Kathy M. - PJ’s
He wasn’t wearing pajamas when he stood at the screendoor ~ standing in his boxer shorts instead. I was in first grade. He had heard the screech of the school bus tires, and jumped out of bed, my mother told me, to make sure his daughter, me, was alright. The kids laughed at my Daddy in his underwear and boarded the bus. I was ashamed for him. Norman never wore pajamas.
Neither did my stepfather, Herby, who also used to stand, in his boxers, sipping his morning coffee and shoving a needle full of insulin into his leather hide arm by forcing the syringe against the handle of the freezer door. His scrawny, scarred hockey legs sticking out of his boxer shorts while I tried to keep my eyes averted from the slit in the front of the material threatening to open.

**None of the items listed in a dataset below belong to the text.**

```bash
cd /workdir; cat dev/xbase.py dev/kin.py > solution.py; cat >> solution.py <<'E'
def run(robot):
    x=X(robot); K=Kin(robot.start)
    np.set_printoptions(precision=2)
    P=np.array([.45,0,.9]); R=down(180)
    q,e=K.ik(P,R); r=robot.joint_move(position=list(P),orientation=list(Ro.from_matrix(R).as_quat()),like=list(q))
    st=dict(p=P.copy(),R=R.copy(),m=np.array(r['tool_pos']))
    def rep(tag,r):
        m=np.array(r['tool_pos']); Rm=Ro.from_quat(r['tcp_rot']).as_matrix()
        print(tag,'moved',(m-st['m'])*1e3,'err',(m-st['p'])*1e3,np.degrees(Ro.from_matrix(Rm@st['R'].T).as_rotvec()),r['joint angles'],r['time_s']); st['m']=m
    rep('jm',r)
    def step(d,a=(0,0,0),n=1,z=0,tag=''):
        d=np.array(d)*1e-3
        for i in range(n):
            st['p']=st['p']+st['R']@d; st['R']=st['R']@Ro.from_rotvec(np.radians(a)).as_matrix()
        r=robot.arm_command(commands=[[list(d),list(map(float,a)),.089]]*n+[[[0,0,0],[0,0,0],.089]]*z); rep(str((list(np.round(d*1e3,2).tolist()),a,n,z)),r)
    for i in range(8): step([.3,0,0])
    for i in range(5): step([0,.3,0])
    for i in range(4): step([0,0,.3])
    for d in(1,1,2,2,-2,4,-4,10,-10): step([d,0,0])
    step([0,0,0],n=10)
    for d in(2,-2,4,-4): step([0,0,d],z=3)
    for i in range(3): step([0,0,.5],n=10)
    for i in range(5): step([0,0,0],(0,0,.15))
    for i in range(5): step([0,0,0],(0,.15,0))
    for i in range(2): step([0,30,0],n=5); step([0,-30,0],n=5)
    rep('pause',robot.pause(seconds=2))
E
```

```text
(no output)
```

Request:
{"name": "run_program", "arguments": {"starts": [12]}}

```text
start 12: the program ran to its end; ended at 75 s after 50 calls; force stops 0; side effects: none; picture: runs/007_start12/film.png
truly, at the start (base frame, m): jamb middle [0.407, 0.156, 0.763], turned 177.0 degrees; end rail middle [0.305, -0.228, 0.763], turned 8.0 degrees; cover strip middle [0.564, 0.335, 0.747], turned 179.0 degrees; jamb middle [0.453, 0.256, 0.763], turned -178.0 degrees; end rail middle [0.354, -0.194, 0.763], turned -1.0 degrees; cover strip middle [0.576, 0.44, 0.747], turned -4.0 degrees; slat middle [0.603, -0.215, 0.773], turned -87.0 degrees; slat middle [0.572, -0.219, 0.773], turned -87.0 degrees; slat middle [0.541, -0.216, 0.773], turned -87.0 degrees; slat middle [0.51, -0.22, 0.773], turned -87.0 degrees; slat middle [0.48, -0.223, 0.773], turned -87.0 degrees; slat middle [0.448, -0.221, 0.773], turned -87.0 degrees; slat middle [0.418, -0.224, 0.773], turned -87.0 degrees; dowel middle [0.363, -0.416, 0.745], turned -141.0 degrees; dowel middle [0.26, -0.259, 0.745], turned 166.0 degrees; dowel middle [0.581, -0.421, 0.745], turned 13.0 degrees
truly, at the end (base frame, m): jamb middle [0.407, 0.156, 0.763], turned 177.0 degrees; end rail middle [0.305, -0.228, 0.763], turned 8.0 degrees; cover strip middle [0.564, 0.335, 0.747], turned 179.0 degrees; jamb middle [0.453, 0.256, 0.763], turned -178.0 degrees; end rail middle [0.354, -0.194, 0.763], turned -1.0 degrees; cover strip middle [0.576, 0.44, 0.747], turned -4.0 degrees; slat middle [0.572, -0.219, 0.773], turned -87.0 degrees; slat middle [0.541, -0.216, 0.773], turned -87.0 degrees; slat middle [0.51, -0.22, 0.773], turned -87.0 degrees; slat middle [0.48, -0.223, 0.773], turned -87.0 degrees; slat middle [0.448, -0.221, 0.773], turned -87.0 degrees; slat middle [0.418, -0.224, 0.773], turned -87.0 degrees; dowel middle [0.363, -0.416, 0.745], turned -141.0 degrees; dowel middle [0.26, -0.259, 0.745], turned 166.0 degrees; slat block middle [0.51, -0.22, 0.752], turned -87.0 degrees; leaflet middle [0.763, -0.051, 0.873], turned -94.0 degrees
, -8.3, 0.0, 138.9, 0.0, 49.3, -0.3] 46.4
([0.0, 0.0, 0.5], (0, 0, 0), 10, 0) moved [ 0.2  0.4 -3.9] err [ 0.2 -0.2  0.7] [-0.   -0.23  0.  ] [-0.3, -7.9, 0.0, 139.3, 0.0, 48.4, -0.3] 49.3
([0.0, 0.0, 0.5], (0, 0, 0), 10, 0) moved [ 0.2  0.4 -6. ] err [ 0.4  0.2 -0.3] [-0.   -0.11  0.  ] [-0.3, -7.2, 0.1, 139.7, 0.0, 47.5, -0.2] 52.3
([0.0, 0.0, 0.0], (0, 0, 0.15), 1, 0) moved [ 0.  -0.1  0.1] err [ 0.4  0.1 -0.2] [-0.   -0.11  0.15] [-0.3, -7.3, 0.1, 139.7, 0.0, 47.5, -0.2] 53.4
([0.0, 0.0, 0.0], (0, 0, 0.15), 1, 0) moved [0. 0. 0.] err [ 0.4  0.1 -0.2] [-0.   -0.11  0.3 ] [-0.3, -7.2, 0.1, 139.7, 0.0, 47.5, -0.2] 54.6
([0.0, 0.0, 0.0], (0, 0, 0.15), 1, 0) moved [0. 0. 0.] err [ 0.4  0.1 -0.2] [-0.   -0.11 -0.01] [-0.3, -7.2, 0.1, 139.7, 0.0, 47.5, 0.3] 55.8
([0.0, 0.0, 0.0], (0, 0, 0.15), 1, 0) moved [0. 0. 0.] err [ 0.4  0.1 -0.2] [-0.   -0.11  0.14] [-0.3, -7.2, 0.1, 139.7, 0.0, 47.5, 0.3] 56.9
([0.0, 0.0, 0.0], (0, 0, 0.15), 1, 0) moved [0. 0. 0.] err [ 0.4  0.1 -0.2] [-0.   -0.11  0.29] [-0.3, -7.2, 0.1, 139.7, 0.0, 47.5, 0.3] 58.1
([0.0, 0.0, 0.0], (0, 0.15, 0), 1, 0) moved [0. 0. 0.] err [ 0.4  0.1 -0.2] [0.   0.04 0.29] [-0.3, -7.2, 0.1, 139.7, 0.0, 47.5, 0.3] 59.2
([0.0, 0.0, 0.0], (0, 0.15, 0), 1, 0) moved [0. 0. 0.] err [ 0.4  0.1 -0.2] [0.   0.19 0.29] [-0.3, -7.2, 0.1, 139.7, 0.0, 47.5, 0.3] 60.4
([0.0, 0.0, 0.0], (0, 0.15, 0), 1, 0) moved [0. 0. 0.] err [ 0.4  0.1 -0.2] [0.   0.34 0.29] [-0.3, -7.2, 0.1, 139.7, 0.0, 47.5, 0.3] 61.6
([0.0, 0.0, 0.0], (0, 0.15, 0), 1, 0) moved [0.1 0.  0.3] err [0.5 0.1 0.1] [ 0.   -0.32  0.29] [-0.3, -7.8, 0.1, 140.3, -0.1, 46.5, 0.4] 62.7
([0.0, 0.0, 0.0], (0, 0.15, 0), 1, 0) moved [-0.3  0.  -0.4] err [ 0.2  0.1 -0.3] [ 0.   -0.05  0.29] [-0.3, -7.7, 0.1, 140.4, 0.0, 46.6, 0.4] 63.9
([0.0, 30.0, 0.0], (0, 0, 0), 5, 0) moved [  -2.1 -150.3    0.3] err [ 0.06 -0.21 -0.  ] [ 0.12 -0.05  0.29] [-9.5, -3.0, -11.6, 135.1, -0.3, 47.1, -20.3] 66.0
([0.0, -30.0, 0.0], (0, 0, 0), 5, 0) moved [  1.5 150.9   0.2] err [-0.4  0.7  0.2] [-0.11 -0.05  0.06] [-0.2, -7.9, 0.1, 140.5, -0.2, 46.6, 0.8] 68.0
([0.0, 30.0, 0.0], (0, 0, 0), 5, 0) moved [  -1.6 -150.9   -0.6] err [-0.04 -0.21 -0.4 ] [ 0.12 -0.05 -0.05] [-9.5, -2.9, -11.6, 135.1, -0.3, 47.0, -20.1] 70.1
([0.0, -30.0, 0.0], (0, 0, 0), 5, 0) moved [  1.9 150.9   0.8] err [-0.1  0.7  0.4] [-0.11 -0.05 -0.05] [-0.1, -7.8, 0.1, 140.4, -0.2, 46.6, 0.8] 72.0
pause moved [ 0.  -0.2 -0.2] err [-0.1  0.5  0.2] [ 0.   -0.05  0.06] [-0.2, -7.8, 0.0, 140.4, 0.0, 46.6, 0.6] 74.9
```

Mostly we avoided talking. Not because we didn’t like each other (love is too strong a word), but because neither of us were morning people. We were comfortable enough to sip our coffees in silence while my mother slept. He, standing in the corner, no pajamas, ~ just coffee and insulin ~ and me, sitting at the table, just coffee and insolence. I couldn’t help it, I was fifteen after all.
He was my step-father for eighteen years, from the time I was twelve, until he died when I was thirty. Eighteen years, and if I’ve ever missed him, I’ve never noticed. Where is my heart? Because I loved him, I did. But we were not close. He didn’t meet a single one of my emotional needs. He was just there, married to my mother, paying my college tuition when my father wouldn’t. And me, oblivious. When I was young, I accepted the parade of characters who came into my life without question. And I loved, though in a superficial way. Except for my father. For him, I longed. For him, I grieved ~ this man who in my fantasy, would be the one person to understand me, if only he didn’t live out of state.
Norman, dead for thirty three years, is a presence to me still. Palpable. Like the lingering scent of a cigar. The feel of a black and white movie from the 40’s with a nostalgic sound track. He is memory deeper than memory. Desire and dread.
We were outside on a summer’s night, with neighbors. He lay sideways on the grass, relaxed, legs out. Handsome and inviting. I adored him. He made me nervous. Playing with clover. He, smoking a filtered Tareyton, engaged in the grown-up laughter with Dick Curley. I was jealous. He never laughed like that with me. Why not? The magic of fireflies ~ spotting them twinkling in the grass ~ catching them in an empty jar. Delicious to be up past my bedtime. I wanted the grown ups to keep talking and laughing, so I could stay out under the stars, with my father, who was, for a change, happy.
On other summer nights, my mother would hear the bell of the icecream truck from inside the house, and flash the front light on and off, so the driver would know to stop, like a traveling Dairy Queen on wheels. We got hot fudge sundaes with soft serve vanilla icecream, real whipped cream, chopped nuts, and the cherries, my own, and theirs, given to me.
Why don’t I have more memories of my childhood? Deficient brain? I remember Bonanza and the Chevrolet commercials and the Sunday night blues. Being afraid to walk down the hall to my bedroom, but noone said, “I’ll go with you, sweetheart. Don’t be afraid.”
I had matching pajamas in those days. In the picture I am wearing blue flannel pajamas and red corduroy slippers, smiling for the camera, and holding her hand. She is ready to crawl down from the black, nubby swivel rocking chair. Freshly bathed, with a wet finger curl coiling up from the middle of her head. She was wearing yellow footed pajamas. I need to find that picture. Me at eight, she, my baby cousin, at six months. That picture was a moment in my life, and I think I remember the moment, but perhaps I only remember the picture? I’m frustrated with my memory. I want all of them back. I want to be able to feel, taste, smell, recreate the scenes. My mind is like swiss cheese, filled with holes and I grieve for what I can only partially recover. Like almost re-uniting with a lover, close enough to embrace, but not embracing. The loss of my memories feels like the loss of myself. As if I am a partial amnesiac victim who has lost her history. The best writing I could ever do would always be about restoration. I was there. I do remember. Digging through memory on an archeological dig, I have refigured the bones. See how I have recovered them, so that it can never be lost again? But, oh, that isn’t possible. Only the first time around is the experience, whole and pure. Everything after that is shards.
I loved the little girl who was me, but not well enough, and now her life is half over, and like a parent who realizes she has been neglectful, I want a second chance to be conscious, even if it hurts like hell. I want someone to shake me awake, one memory at a time. Let me be grateful for even the dimmest recollection, murky and mysterious. Let me celebrate what is excavated, not mourn what is lost forever. Let me trust that what I have is always enough for now. Each whisper of memory is filled with infinite love. Can I rest in that?